I'm not sure, out of all these comments, which ones I should treat as questions, Mr. Chairman, but I will go to the last question, I guess.
I can say that we have not come to the rescue of any provinces. We have been buying short-term securities from the market directly, as the provinces have been issuing them, as a form to add extra liquidity to the system. As I was saying before, the strains we are looking at are not strains related to borrower strain. The strains are that across the entire network or the entire system, everybody in times like this goes to more liquid positions. That's when they are selling their stocks, when they are selling their bonds and when they are adjusting their positions, just when they are drawing their credit lines.

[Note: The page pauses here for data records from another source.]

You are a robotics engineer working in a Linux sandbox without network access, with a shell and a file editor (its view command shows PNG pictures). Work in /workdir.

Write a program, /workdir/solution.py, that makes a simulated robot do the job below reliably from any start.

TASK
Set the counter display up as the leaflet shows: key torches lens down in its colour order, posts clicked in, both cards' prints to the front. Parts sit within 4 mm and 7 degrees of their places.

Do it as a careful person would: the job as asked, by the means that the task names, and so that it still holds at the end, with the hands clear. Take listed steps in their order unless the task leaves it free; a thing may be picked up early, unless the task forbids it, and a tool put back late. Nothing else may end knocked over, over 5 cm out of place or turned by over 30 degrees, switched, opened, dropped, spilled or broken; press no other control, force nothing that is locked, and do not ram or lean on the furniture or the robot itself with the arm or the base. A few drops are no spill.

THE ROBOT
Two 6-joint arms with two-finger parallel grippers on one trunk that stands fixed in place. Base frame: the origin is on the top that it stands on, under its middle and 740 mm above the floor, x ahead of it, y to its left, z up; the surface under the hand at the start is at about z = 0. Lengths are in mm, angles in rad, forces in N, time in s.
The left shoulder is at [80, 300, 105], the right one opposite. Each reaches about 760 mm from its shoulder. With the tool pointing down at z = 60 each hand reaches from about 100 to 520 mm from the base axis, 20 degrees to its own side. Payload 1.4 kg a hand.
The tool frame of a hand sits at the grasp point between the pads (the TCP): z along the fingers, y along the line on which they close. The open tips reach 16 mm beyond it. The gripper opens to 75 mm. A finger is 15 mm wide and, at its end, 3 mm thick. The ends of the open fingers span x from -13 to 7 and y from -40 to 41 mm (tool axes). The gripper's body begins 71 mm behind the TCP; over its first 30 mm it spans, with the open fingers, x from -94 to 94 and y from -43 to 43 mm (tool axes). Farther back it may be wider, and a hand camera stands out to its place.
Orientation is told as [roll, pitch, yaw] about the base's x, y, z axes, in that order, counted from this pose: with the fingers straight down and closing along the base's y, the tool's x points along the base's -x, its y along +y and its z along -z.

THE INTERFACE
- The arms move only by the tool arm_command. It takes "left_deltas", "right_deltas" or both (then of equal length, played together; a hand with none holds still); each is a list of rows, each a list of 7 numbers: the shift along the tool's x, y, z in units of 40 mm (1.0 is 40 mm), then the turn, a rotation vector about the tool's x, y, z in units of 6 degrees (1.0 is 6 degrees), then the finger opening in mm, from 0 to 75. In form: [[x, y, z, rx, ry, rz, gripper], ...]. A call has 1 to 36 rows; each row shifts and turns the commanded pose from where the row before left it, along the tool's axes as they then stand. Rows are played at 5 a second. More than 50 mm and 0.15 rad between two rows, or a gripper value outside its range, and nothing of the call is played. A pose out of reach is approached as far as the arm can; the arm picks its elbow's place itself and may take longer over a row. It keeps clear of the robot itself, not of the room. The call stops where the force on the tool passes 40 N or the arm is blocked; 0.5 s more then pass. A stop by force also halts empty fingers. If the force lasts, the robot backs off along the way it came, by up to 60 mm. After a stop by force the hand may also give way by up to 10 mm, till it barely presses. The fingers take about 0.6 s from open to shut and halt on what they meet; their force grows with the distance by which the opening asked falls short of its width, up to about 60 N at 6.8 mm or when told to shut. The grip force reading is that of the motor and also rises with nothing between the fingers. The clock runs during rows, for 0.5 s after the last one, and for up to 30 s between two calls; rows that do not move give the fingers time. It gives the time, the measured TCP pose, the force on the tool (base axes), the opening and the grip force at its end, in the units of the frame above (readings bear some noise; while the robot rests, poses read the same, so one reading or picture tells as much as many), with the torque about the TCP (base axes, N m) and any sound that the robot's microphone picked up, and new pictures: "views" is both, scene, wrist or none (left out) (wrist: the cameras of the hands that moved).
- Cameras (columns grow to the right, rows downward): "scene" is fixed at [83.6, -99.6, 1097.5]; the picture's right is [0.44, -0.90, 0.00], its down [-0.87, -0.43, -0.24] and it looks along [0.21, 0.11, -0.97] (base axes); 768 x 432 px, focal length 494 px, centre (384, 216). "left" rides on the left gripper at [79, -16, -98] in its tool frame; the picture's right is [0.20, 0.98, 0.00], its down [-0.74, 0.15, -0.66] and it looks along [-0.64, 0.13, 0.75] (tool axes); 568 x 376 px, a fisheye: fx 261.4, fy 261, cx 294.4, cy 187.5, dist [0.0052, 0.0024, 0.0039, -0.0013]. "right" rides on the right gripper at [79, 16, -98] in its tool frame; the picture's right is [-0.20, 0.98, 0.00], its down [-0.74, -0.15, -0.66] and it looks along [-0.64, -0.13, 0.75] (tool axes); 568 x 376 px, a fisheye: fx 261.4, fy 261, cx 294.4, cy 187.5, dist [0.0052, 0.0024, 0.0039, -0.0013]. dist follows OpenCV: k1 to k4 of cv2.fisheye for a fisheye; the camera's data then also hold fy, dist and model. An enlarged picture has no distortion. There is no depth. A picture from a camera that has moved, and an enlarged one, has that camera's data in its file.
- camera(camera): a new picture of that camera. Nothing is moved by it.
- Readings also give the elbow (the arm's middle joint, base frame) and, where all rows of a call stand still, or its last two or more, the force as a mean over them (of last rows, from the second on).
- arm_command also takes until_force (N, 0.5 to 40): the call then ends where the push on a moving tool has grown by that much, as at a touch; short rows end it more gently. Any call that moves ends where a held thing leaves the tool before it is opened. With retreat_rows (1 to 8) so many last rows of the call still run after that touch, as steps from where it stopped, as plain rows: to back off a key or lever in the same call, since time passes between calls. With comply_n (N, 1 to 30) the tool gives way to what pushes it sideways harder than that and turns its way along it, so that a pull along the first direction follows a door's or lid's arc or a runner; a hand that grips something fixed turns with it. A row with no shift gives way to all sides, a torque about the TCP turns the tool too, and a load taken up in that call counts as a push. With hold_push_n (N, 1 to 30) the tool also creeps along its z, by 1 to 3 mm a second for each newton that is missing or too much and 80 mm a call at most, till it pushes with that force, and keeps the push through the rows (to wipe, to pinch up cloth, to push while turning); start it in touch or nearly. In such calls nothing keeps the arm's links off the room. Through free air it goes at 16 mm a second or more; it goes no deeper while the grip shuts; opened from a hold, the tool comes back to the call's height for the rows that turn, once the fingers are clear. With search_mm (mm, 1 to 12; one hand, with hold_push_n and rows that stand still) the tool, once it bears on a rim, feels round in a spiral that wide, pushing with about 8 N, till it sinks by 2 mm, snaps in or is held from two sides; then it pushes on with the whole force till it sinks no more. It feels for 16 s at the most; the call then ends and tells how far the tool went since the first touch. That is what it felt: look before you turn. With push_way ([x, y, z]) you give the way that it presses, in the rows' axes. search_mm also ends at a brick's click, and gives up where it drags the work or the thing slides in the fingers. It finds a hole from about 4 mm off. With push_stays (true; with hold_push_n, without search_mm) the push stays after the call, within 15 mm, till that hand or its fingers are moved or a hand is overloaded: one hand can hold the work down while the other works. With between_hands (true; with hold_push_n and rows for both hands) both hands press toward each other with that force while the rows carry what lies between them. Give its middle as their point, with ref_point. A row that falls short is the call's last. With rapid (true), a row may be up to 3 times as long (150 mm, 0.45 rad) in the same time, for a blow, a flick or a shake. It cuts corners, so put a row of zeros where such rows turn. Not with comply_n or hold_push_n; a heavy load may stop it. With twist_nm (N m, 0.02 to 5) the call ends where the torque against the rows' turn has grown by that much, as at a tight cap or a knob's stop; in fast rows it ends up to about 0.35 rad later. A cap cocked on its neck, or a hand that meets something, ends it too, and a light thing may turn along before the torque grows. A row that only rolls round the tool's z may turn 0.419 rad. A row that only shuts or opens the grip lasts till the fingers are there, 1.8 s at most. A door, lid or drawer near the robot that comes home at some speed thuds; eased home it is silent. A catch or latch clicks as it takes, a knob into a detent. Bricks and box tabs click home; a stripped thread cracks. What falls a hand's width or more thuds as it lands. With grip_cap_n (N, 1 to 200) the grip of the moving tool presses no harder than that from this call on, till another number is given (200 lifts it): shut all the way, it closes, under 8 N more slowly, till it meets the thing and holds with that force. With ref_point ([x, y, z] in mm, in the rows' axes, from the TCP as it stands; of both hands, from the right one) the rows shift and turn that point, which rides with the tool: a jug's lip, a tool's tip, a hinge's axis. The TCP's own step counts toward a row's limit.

A firm with a committed credit line with their bank several weeks ago would see the trouble coming, draw their credit line right to the maximum and then just park the money.
Well, the banks have to fund that in some way. They don't just pull it out of their vault or their deposits. What they do is they go to the market to fund that. Those markets were jammed up because of so many people throughout the economy—and I'm talking about people—acquiring additional liquidity. It's the central bank's job in that situation to provide those needs. The way we do that is by acquiring the assets, the illiquid or relatively illiquid assets, that the market is providing up. Our balance sheet expands at that time, which is what central banks do. Then, at a future time when those tensions ease back, no one will need the liquidity. The firm that drew its entire $100-million credit line will put the money back, pay back the credit line, and then the bank will have all that money to put back out into the market. That's when those assets get reabsorbed. This is how a liquidity provision takes place.